Hou jij van verhalen bedenken? Dat wordt door te Denkdobbelen extra leuk. Je kunt zo natuurlijk ook toneelstukjes verzinnen.
Wat gaan we doen dit keer?
De kinderen bedenken een verhaal bij de gedobbelde woorden.
Hoe werkt het?
Wolk 1: bijvoeglijk naamwoorden
Bijvoorbeeld: boze, koude, grote, jarige, harige, vlekkerige, etc.
Wolk 2: zelfstandig naamwoorden, denk hierbij aan mensen, dieren, dingen, eten of fantasiewezens.
Bijvoorbeeld mug, fiets, kanon of patat, toverfee, koe, boom, etc.
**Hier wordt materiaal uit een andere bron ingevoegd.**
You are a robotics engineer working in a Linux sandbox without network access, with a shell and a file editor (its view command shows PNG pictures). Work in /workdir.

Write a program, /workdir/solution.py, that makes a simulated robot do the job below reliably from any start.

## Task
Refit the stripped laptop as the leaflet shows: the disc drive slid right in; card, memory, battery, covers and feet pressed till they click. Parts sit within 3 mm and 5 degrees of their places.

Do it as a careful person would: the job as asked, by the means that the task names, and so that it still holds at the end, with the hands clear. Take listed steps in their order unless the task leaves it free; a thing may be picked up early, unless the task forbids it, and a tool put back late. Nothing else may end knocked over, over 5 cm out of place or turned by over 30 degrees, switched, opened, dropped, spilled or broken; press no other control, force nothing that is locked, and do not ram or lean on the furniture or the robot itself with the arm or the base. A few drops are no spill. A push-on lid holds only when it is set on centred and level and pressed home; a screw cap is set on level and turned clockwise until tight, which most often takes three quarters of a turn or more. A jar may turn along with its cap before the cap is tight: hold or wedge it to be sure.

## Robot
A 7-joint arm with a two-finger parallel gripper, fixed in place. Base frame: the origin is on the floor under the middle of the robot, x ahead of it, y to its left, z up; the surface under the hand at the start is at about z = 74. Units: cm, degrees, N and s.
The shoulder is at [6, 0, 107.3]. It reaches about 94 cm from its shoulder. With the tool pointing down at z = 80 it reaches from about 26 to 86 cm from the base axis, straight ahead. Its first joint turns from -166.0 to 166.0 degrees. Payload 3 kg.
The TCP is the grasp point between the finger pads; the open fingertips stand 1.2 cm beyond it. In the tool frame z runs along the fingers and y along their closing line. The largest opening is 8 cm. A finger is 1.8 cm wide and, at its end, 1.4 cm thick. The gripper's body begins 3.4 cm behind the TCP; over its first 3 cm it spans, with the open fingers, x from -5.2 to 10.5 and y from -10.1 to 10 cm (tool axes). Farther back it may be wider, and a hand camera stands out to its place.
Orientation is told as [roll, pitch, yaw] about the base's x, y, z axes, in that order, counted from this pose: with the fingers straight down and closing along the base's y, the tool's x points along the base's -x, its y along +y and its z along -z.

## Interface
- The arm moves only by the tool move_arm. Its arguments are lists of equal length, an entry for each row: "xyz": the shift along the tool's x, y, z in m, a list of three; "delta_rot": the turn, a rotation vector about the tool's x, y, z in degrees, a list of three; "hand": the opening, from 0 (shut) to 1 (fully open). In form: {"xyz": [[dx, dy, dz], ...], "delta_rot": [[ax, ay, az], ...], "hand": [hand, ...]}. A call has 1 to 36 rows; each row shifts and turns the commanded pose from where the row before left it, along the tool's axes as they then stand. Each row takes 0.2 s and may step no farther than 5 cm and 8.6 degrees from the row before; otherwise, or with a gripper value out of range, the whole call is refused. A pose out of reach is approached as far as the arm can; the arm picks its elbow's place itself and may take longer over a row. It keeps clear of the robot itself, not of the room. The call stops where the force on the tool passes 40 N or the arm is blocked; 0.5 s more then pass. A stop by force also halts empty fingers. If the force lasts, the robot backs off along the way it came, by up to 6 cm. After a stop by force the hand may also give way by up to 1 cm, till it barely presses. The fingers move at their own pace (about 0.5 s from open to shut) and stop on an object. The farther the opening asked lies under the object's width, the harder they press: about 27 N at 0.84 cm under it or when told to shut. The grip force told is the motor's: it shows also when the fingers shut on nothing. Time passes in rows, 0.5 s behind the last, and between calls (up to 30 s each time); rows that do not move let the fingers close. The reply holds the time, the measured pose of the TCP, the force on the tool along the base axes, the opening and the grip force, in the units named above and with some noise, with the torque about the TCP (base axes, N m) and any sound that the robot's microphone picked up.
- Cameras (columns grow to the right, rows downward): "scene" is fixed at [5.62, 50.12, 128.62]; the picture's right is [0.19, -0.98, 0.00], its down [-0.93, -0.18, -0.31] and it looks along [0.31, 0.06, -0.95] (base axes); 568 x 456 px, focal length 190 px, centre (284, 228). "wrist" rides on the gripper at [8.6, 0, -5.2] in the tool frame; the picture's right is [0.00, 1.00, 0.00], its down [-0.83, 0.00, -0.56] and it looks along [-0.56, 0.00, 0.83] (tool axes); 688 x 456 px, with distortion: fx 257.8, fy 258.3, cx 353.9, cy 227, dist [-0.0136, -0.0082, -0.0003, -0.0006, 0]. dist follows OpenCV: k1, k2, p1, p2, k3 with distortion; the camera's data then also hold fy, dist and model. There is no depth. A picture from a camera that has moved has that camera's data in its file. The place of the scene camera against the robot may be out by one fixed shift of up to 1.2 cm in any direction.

Wolk 3: werkwoorden, dus dingen die je kunt doen
Bijvoorbeeld fietsen, spelen, slapen, springen, zweven of computeren.
Wolk 4: plaatsbepalingen
Bijvoorbeeld: straat, bed, bagagekluisje, supermarkt, zolder, bos, etc
Dobbel nu een combinatie, kunnen de kinderen daar een verhaal bij verzinnen. Herhaal dit meerder keren. Je kunt ook elke nieuwe combinatie laten aansluiten op wat er bedacht is.
Voorbeeld:
* Blij + koe + vliegen + straten
* Vierkant + boom + springen + tuin
Samen kan dit dan worden:
Er was eens een hele blije koe. Hij huppelde door de straten. Hij maakte er ook sprongetjes bij en ineens landde hij niet meer. Hij bleef zweven, hij vloog! Hij kon alleen niet sturen en vloog recht op een boom in de tuin van buurman Pietje af. Een grote, vierkante boom. De koe wilde zijn ogen dicht knijpen maar toen zag hij ineens dat de boom opzij sprong.